Bagaimana cara mengucapkan “selamat tinggal” dalam bahasa Jepang?
Jawaban kamusnya adalah さようなら (sayonara), tetapi itu hanyalah salah satu dari banyak ungkapan perpisahan Jepang.
Dalam percakapan nyata, orang Jepang memilih salam perpisahan berdasarkan:
・apakah mereka berharap bertemu lagi
・siapa yang pergi dan siapa yang tinggal
・apakah suasananya santai, sopan, atau formal
・apakah mereka di rumah, kantor, sekolah, atau daring
・apakah perpisahannya biasa atau bermakna secara emosional
Poin yang paling penting adalah:
Bahasa Jepang tidak memakai satu kata universal untuk setiap “selamat tinggal”.

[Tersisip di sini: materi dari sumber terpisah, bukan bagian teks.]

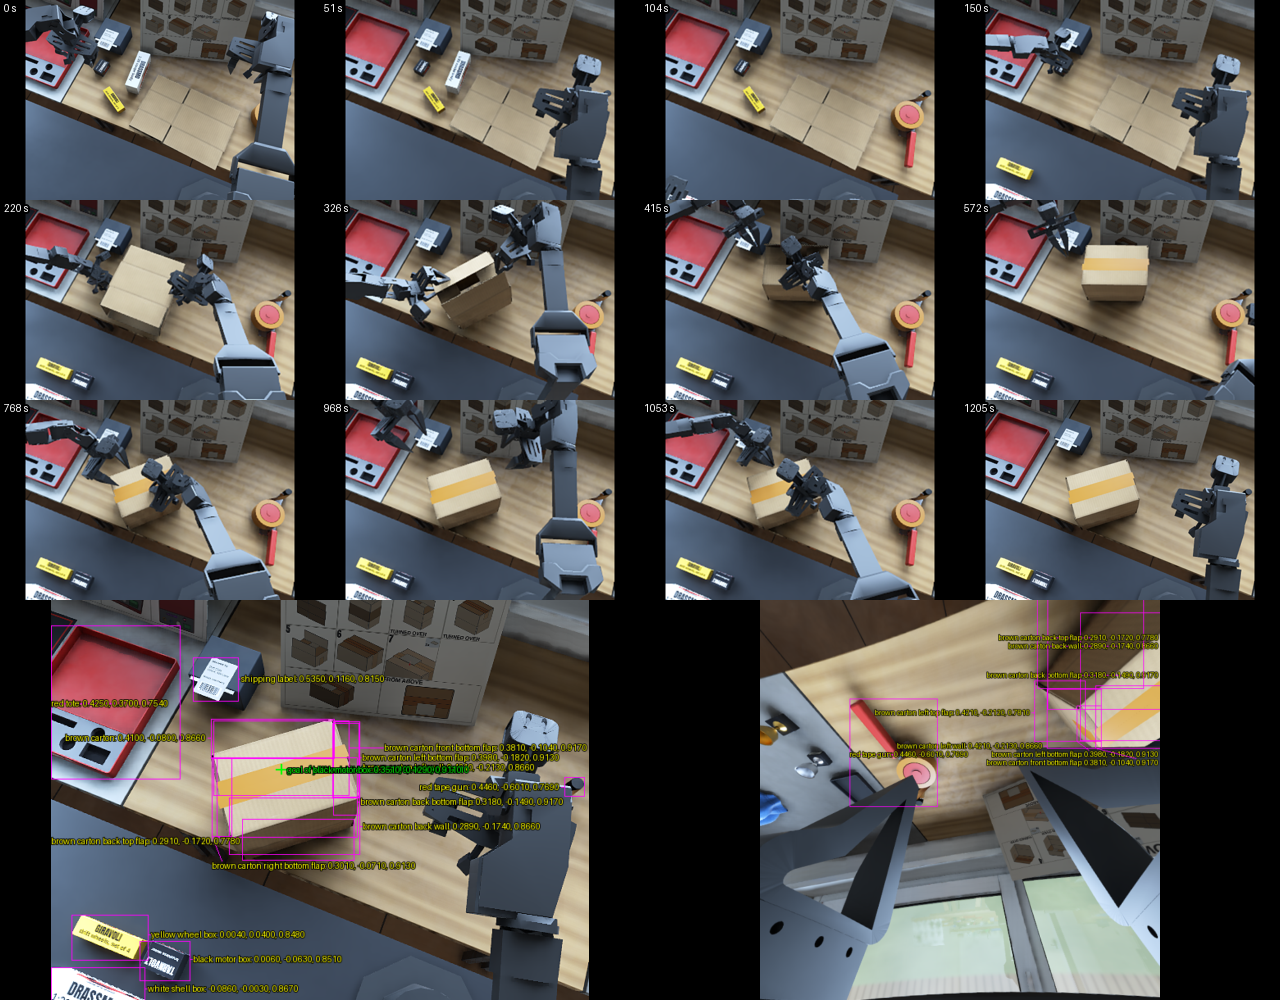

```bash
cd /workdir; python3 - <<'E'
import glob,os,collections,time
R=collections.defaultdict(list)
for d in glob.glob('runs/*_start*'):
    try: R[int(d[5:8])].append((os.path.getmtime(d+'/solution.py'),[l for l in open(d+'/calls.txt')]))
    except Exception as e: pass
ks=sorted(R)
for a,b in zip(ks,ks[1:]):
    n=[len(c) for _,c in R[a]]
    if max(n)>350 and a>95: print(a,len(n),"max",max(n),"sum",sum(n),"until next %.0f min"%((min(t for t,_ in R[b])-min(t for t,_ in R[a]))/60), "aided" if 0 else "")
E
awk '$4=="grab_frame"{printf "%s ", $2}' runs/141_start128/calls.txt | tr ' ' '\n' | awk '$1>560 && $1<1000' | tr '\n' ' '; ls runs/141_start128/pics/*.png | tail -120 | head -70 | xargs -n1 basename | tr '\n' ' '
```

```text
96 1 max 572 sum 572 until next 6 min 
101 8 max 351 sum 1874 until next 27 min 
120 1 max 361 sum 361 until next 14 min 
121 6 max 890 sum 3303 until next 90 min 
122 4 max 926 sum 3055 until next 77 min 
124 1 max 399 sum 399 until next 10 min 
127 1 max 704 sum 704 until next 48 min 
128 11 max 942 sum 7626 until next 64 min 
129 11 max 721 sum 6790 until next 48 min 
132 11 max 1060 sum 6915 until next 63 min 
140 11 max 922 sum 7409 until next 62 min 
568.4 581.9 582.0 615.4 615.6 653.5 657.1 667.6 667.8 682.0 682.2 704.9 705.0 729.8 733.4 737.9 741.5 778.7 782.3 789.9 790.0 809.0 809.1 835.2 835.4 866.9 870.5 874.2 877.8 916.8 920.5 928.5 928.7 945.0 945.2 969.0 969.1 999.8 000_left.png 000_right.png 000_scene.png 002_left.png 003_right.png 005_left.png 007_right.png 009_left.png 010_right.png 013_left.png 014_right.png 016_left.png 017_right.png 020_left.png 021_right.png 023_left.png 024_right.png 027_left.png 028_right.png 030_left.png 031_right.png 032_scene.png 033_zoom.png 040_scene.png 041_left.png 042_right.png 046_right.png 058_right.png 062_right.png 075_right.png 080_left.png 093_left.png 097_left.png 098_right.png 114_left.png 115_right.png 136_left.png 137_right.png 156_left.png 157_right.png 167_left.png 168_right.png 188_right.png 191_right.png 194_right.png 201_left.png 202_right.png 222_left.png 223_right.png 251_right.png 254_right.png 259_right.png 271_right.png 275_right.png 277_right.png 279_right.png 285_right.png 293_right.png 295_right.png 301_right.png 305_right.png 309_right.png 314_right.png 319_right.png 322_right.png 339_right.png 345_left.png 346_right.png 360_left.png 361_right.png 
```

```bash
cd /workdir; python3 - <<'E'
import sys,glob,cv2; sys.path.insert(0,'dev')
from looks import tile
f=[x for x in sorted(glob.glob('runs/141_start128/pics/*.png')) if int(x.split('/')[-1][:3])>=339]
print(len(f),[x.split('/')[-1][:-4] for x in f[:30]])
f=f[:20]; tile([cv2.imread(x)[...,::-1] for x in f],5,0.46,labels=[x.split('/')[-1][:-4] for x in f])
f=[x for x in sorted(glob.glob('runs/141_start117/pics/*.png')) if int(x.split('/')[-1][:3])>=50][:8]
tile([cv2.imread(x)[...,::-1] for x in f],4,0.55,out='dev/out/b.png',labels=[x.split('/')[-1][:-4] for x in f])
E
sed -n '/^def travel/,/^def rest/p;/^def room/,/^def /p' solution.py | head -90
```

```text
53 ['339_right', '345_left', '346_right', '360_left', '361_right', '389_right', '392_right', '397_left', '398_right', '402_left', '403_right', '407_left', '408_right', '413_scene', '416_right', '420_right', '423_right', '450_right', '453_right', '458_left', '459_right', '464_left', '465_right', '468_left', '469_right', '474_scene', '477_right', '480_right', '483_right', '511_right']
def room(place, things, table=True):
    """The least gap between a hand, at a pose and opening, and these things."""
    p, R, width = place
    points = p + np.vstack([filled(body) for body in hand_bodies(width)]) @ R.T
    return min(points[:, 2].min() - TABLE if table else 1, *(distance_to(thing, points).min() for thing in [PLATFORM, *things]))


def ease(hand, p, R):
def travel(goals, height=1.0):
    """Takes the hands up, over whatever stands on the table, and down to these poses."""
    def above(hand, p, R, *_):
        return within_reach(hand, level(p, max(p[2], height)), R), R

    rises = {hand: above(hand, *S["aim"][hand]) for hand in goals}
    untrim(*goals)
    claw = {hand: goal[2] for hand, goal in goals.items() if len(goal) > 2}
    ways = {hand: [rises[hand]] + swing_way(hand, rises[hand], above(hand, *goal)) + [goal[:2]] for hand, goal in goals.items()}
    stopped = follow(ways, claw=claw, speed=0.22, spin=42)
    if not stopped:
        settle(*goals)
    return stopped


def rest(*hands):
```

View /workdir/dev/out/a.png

Sebaliknya, salam perpisahan Jepang sering menggambarkan hubungan atau situasinya:
またね ⇒ Sampai jumpa
失礼します ⇒ Permisi; saya pamit
お疲れさまでした ⇒ Kerja bagus hari ini
行ってきます ⇒ Aku pergi dan akan kembali
Jawaban Singkat: Cara Paling Umum Mengucapkan Selamat Tinggal dalam Bahasa Jepang
| Bahasa Jepang | Rōmaji | Padanan Indonesia | Situasi terbaik | Gaya |
|---|---|---|---|---|
| またね | mata ne | Sampai jumpa | Teman dan orang yang akrab | Santai |
| じゃあね | jā ne | Dah, ya | Mengakhiri percakapan santai | Santai |
| じゃあ、また | jā, mata | Ya sudah, sampai jumpa | Teman dan rekan yang kamu kenal baik | Santai–netral |
| また明日 | mata ashita | Sampai besok | Saat akan bertemu lagi besok | Santai–netral |
| バイバイ | bai bai | Bye-bye | Teman, keluarga, anak-anak | Sangat santai |
| さようなら | sayōnara | Selamat tinggal / perpisahan | Perpisahan yang utuh atau bermakna | Netral–formal |
| では、また | dewa, mata | Ya sudah, sampai lain kali | Percakapan sopan | Sopan |
| またお会いしましょう | mata o-ai shimashō | Mari bertemu lagi | Perpisahan sopan dengan niat bertemu lagi | Sopan |
| 失礼します | shitsurei shimasu | Permisi; saya pamit | Meninggalkan ruangan, kantor, rapat, atau telepon | Sopan |
| 失礼いたします | shitsurei itashimasu | Mohon permisi | Situasi bisnis dan formal | Formal |
| お先に失礼します | osaki ni shitsurei shimasu | Permisi, saya duluan | Pulang kerja lebih dulu daripada yang lain | Kerja sopan |
| お疲れさまでした | otsukaresama deshita | Kerja bagus hari ini | Akhir kerja, rapat, pelajaran, acara | Kerja/kelompok sopan |
| 行ってきます | ittekimasu | Aku pergi dulu; nanti kembali | Meninggalkan rumah atau markas bersama | Standar |
| 行ってらっしゃい | itterasshai | Hati-hati; semoga harimu menyenangkan | Balasan untuk orang yang pergi | Standar |
| 気をつけて | ki o tsukete | Hati-hati | Melepas kepergian seseorang | Santai–netral |
| 元気でね | genki de ne | Jaga dirimu baik-baik | Perpisahan yang lebih lama | Hangat / emosional |
Cara Memilih Salam Perpisahan Jepang yang Tepat
⇒ またね / じゃあね / バイバイ
Bertemu lagi pada waktu yang sudah pasti?
⇒ また明日 / また来週 / またあとで
Meninggalkan rapat sopan atau ruang kerja seseorang?
⇒ 失礼します
Pulang kerja lebih dulu daripada yang lain?
⇒ お先に失礼します
Akhir kerja, latihan, atau kegiatan bersama?
⇒ お疲れさまでした
Meninggalkan rumah dan berniat kembali?
⇒ 行ってきます
Melepas kepergian orang itu?
⇒ 行ってらっしゃい / 気をつけて
Perpisahan yang serius, utuh, atau bermakna?
⇒ さようなら / 元気で
Cara Santai Mengucapkan Selamat Tinggal dalam Bahasa Jepang
1. またね (Mata Ne): “Sampai Jumpa”
またね adalah salah satu salam perpisahan santai yang paling aman dan berguna.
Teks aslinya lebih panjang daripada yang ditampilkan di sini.